Proprio per questa ragione, lo stesso Oscar Piastri ha preferito mantenere un profilo basso nelle interviste post-sessione, consapevole che il lavoro da fare è ancora ingente per trasformare la velocità pura in costanza competitiva:
“Considero la seconda sessione di prove libere decisamente più produttiva rispetto a quella del mattino, sebbene restino numerosi dettagli da calibrare con precisione visto che il comportamento della vettura è profondamente mutato rispetto alla passata stagione. Durante il pomeriggio ogni procedura è filata liscia, permettendoci di trovare una buona regolarità e di accumulare una mole importante di dati fondamentali per la nostra comprensione”.

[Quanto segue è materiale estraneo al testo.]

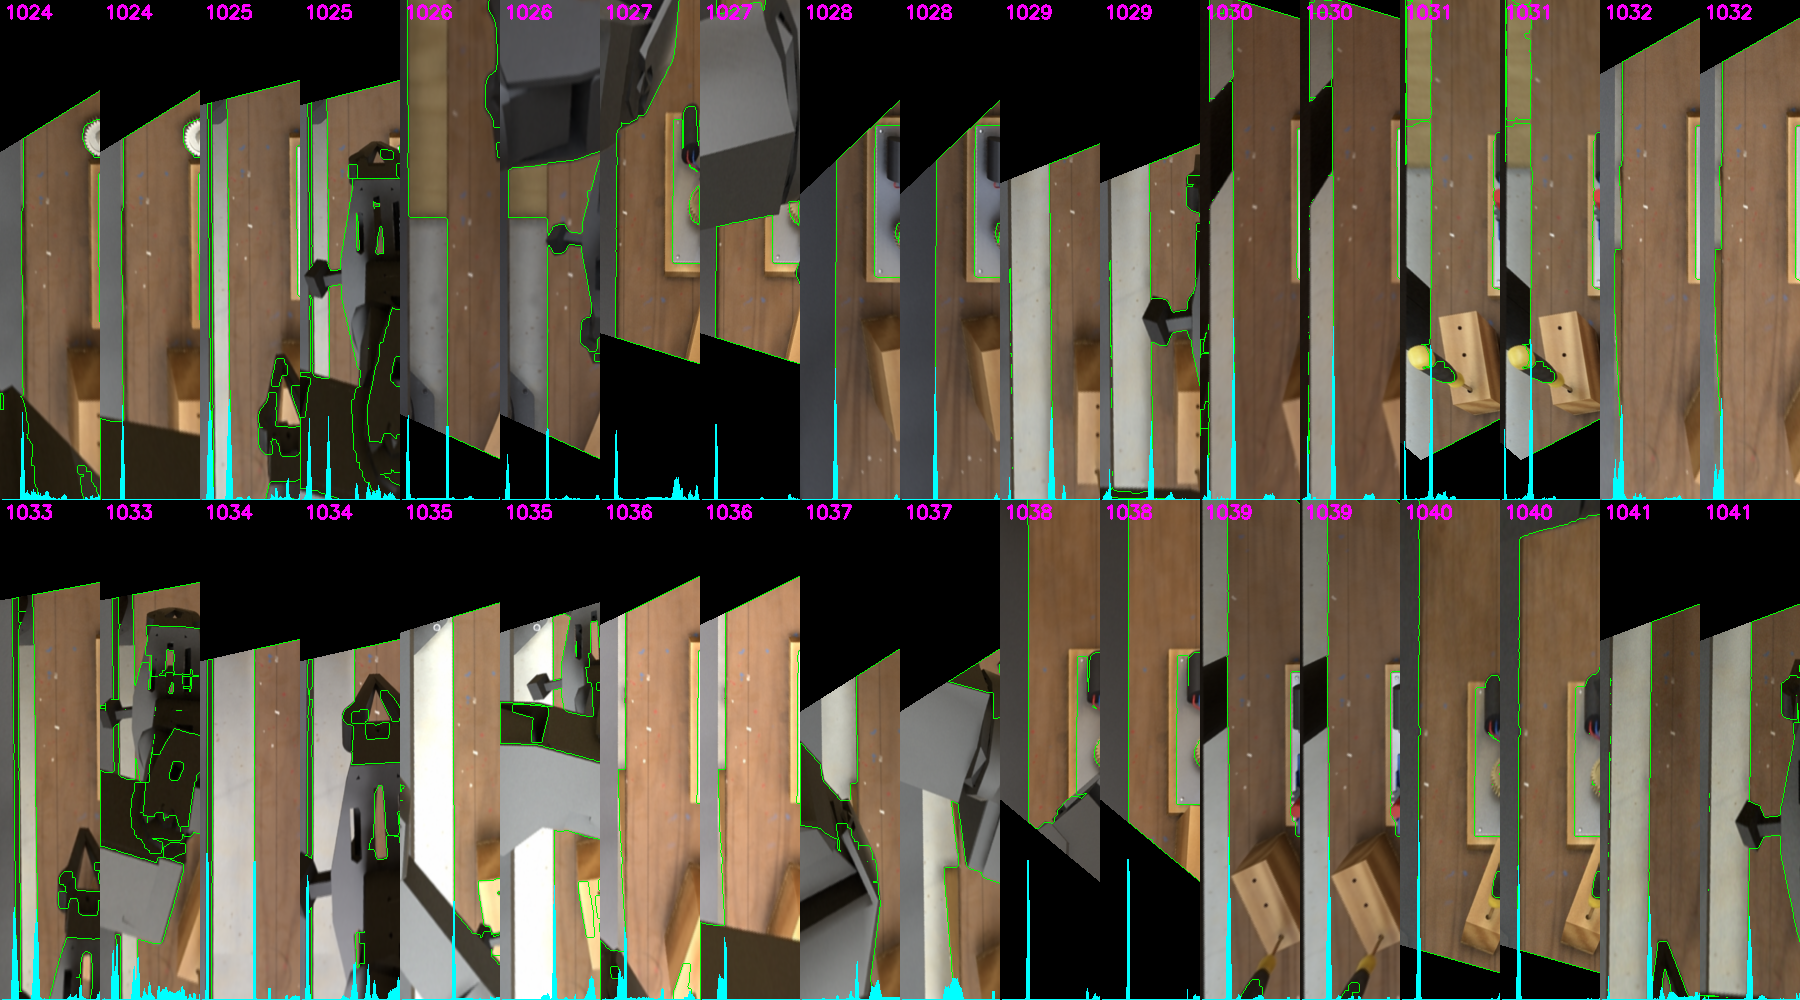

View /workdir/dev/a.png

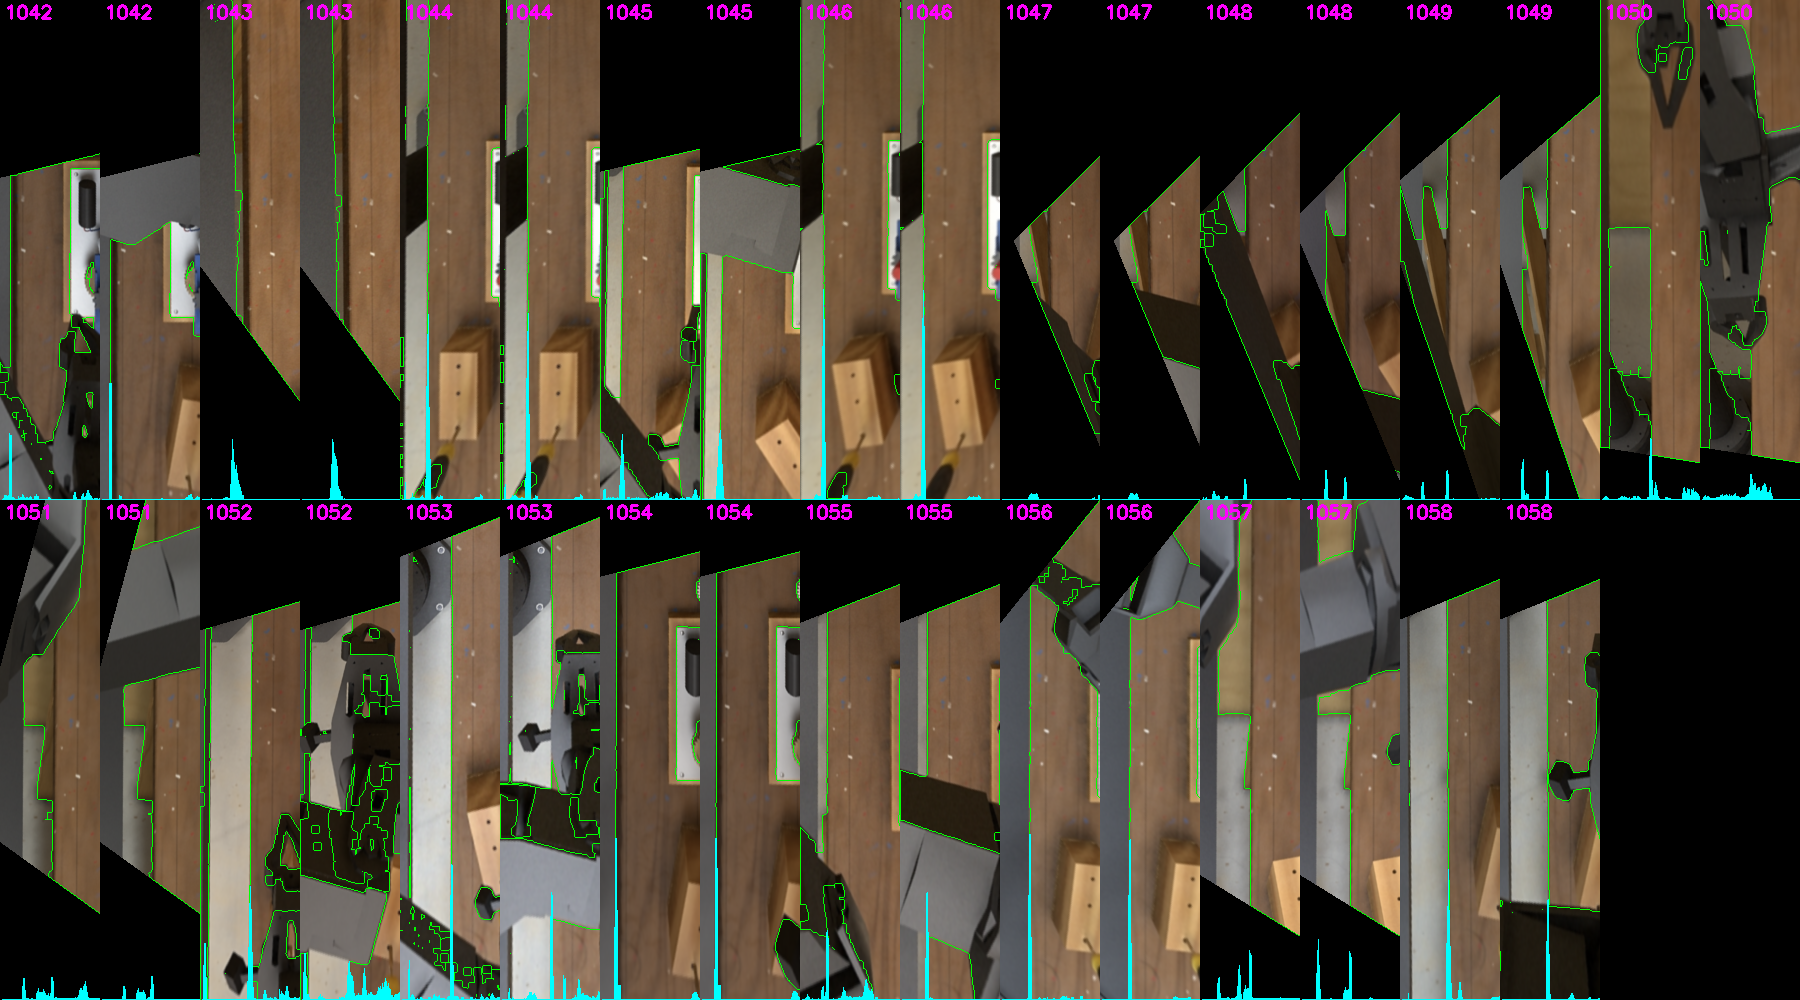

“Sono convinto che nell’arco del weekend ogni scuderia riuscirà a compiere un passo in avanti significativo e noi dovremo essere altrettanto bravi a evolvere la nostra prestazione. La nostra speranza è quella di poter lottare per le posizioni di vertice in griglia, pur non avendo ancora la certezza di poter puntare alla pole position. Per quanto concerne il ritmo sulla lunga distanza, non nutro la piena convinzione di essere stati allo stesso livello dei nostri diretti avversari, ma in questa fase il nostro obiettivo primario resta quello di costruire una solida continuità operativa, assicurandoci che ogni sistema funzioni esattamente come previsto”.
Risulta essere davvero complicato, quest’anno più che mai, poter fare un’analisi chiara delle forze in campo. Quello di oggi è stato uno dei venerdì più difficili da interpretare, naturale vista l’alba di una nuova era tecnica, ma crediamo che la tendenza a medio termine sarà sempre questa.
Mercedes: La forza della costanza
Dall’altra parte della barricata, la Mercedes ha confermato le ottime sensazioni dei test invernali, presentandosi a Melbourne come la vettura probabilmente più equilibrata. Pur non avendo cercato la prestazione estrema con poca benzina, con Kimi Antonelli e George Russell che si sono comunque attestati su tempi eccellenti intorno all’1:20 basso, è stato il ritmo nei long run a far intendere come la W17 sia nata quantomeno bene all’inizio di questa nuova era.
L’analisi dei dati evidenzia come le Frecce d’Argento siano state in grado di mantenere una costanza cronometrica superiore alla concorrenza, specialmente utilizzando la mescola dura (C3). Laddove la McLaren faticava a contenere l’innalzamento dei tempi, ma chiaramente con una mescola più soft, la Mercedes ha mostrato un’usura lineare e un bilanciamento che permette ai piloti di aggredire le curve dell’Albert Park senza penalizzare eccessivamente le coperture. Questo vantaggio strategico potrebbe rivelarsi decisivo in una gara che si preannuncia tatticamente complessa a causa delle nuove power unit e della gestione dell’energia.